My attempt (it works when I run it in my head :-):

  const uint numBits = 3*numPieces;
  const u64 lowBits = ((1ULL << numBits)-1);
  const u64 highBits = lowBits << numBits;

  // Flip around horizontal axis
  flippedIndex = index ^ 4;

  // Flip around vertical axis
  flippedIndex = index ^ 2;

  // Flip around diagonal axis
  flippedIndex = (index & highBits) | ((index & lowBits) ^ lowBits) ^ ((index & highBits) >> numBits))

Edit: my last one ain't right

Yeah, the diagonal flip is really the whole point of the problem.

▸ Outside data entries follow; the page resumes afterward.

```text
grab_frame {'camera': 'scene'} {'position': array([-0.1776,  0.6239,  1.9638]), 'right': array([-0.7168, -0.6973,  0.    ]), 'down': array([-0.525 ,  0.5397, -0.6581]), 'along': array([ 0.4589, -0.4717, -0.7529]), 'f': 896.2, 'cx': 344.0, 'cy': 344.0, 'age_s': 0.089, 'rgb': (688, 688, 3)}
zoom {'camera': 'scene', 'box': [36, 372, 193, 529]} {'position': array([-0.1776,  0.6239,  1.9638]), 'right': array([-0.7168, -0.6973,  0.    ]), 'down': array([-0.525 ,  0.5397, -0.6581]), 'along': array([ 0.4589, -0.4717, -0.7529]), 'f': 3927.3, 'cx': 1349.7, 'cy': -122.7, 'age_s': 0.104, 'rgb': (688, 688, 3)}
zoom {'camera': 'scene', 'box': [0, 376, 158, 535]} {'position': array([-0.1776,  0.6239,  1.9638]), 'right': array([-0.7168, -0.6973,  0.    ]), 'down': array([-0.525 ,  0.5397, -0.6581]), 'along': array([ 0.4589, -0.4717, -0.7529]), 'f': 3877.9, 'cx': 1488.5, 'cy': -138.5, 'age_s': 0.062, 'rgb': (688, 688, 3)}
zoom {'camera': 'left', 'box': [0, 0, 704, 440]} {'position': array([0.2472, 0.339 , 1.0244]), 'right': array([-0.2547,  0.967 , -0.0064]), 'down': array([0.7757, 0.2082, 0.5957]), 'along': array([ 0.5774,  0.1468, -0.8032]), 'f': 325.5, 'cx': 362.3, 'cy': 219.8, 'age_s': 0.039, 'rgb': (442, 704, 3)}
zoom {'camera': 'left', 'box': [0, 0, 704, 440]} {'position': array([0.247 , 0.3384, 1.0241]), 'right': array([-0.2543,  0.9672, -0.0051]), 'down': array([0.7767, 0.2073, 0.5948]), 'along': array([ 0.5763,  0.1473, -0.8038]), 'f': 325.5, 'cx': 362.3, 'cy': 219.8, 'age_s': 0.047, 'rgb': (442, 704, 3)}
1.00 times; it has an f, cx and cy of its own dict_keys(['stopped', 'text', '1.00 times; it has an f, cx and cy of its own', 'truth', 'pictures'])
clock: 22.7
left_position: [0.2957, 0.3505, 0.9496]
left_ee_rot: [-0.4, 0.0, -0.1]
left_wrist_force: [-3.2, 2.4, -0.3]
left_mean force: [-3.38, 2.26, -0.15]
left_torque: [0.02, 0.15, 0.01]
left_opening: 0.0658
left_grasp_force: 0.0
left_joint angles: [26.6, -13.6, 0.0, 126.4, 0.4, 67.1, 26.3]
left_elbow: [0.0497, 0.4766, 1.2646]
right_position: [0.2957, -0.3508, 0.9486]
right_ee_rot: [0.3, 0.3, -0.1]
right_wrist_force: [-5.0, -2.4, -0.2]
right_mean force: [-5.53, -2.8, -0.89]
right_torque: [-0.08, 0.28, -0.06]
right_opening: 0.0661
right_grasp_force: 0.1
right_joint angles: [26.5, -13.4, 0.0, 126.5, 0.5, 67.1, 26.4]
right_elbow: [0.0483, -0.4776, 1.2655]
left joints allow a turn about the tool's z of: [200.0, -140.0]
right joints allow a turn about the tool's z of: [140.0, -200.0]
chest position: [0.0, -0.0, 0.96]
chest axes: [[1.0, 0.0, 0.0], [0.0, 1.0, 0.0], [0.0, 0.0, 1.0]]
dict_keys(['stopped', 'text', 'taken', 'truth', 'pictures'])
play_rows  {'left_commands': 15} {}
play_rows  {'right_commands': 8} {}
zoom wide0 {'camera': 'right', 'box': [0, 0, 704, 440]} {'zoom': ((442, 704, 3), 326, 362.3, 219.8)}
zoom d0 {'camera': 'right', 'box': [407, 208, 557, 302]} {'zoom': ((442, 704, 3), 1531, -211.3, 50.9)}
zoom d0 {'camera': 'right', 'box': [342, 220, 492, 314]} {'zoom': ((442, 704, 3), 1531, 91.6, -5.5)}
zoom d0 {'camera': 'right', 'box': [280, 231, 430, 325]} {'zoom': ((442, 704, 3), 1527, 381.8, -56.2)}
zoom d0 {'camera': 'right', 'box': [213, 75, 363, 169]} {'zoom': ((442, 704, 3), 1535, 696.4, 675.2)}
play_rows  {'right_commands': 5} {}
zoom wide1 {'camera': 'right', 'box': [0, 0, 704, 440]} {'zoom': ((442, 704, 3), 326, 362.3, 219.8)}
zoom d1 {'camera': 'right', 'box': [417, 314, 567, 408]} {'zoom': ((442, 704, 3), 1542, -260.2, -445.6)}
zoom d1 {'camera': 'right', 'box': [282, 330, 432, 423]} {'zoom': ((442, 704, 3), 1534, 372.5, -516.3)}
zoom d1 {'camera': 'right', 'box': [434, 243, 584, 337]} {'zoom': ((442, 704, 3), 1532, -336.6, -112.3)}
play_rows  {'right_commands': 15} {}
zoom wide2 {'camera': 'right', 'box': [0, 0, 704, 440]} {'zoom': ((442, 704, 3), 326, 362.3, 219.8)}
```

Horizontal and vertical are just warm-ups.

  const uint numBits = 3*numPieces;
  const u64 lowBits  = ((1ULL << numBits)-1);
  const u64 highBits = lowBits << numBits;
  const u64 allFours = 04040404040404040404;
  const u64 allTwos  = 02020202020202020202;

  // Flip around horizontal axis
  flippedIndex = index ^ (allFours & lowBits);
  
  // Flip around vertical axis
  flippedIndex = index ^ (allTwos & lowBits);

Is my fix for the first two, but, as you point out, they're significantly easier.

The patterns are pretty neat, but I can't figure out how they result in any sort of rule for diagonal flipping.

The spirit of your answer is correct, but the code won't quite work the way the problem was stated. allFours should actually be 4444... and the same for allTwos. This way, it doesn't matter whether you keep the high and low bits together as I described or just concatenate the piece indices. Correct choices of the lowBits and highBits masks will handle the difference.